Daisy gazed at him with all the deference one experienced duellist might feel towards another. And then prodded him with Excalibur.

He scurried over the enamel.

“Oh, Daisy, I do appreciate this. I'll make you a special supper as a reward.”

“That will be nice. Not that I've quite earned it yet! And not that your suppers, dear, aren't always very special.”

Daisy unrolled the newspaper and flattened it against her coat.

“Now the trick of it will be to try to get him onto this—Master Solomon Spindleshanks, otherwise known as Mr Diamondlegs Eleven—and then lift him up and carry him over to the window. He'll think he's on a flying carpet. He'll dream of Turkish delight. As long as he doesn't fall off in his excitement! Will you open the window, dear?”

Marsha did so. She opened it as wide as it would possibly go.

The paper was now spread carefully across the bottom of the bath. “She stoops to conquer!” said Daisy. “Pass me that backbrush, will you, dear? I'm going to tickle his behind again.” The spider was induced to go in the right direction. “Gen up on your investments,” Daisy advised him.
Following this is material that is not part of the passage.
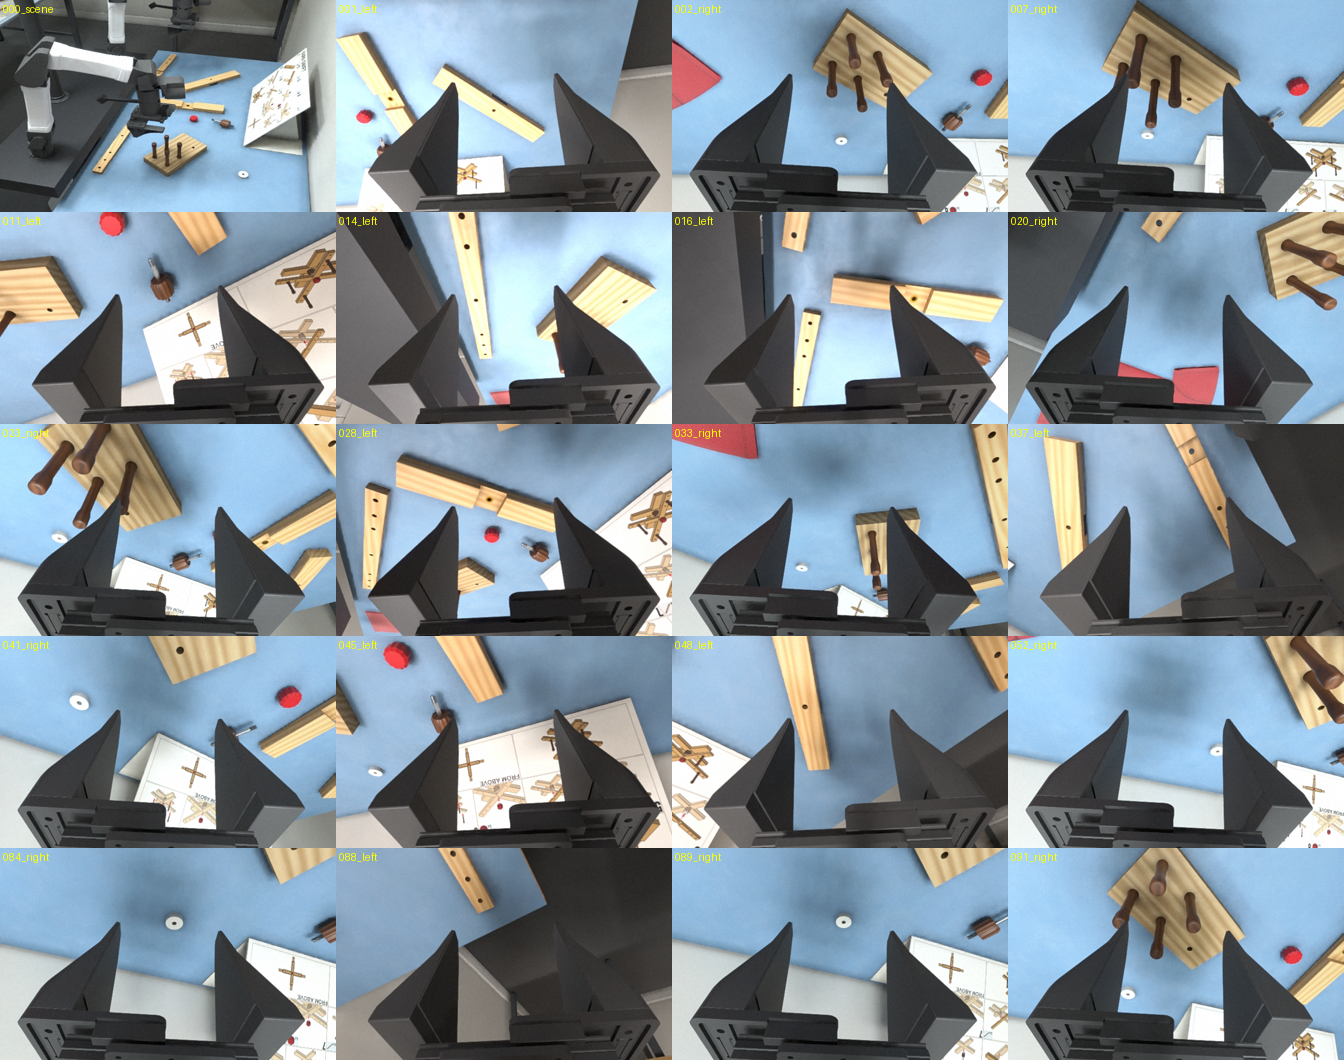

“You're very brave!” said Marsha.

“Now stand back, Pearl White!”

“I shall! I am!”

With the spider at the centre of the double spread Daisy picked the paper up at either end.

“Got it!” she said.

But her balance wasn't good. The paper buckled. The spider dropped to the floor and scuttled back to Marsha.

Marsha screamed.

“It's all right, dear. He won't hurt you. He's heading for the skirting board.”

“If he disappears I'll never
dare
to come in here again!” Marsha was pressed up against the wall, ready at any moment to dash through the open door.

But it wasn't easy keeping track of him: the lino was made up of large black and white squares.

“Now you see him—now you don't!”

“There he is, Daisy!”

“Ah, yes. That's a good chap. You're having a well-earned rest.” Daisy went down on her knees, holding onto the washbasin with one hand and onto the side of the bath with the other. She retrieved the toothmug she had previously set on the floor. “Now you appreciate your forty winks, dear, while kind Aunt Daisy is coming to take you out. There, there. Nobody's going to harm you. Even the hairs of
your
head must be numbered somewhere—yes, how could it be otherwise? Sing him a lullaby or something.”

“I can't!”

“Oh, well, never mind. Now gently does it, old thing. Oh! There he goes again! But he's coming this way. Stout fellow. Over here, dear, and park yourself inside our nice yellow garage. Good Lord, Marsha, what a creature of intelligence and charm! An officer and a gentleman. Even if he
does
like to tickle.” Daisy had clapped the flat of her hand across the top of the toothmug. “Ugh! No, I'm really not enjoying that. Stop it, please!”

“Hold on, though, Daisy. Hold on for dear life!”

“You'll have to help me up.”

“Don't drop it!”

“It's a bomb! If I drop it we're done for!”

Marsha managed to haul her to her feet. She hadn't known she'd have such strength. She had the will of a desperado.

The bomb remained intact, its lid still shakily in place.

“Careful now, Daisy. Don't stumble.”

“Rock-a-bye-baby on the tree top…
Somebody's
got to sing to it, poor frightened mite. His wee little heart must be thudding fit to burst!”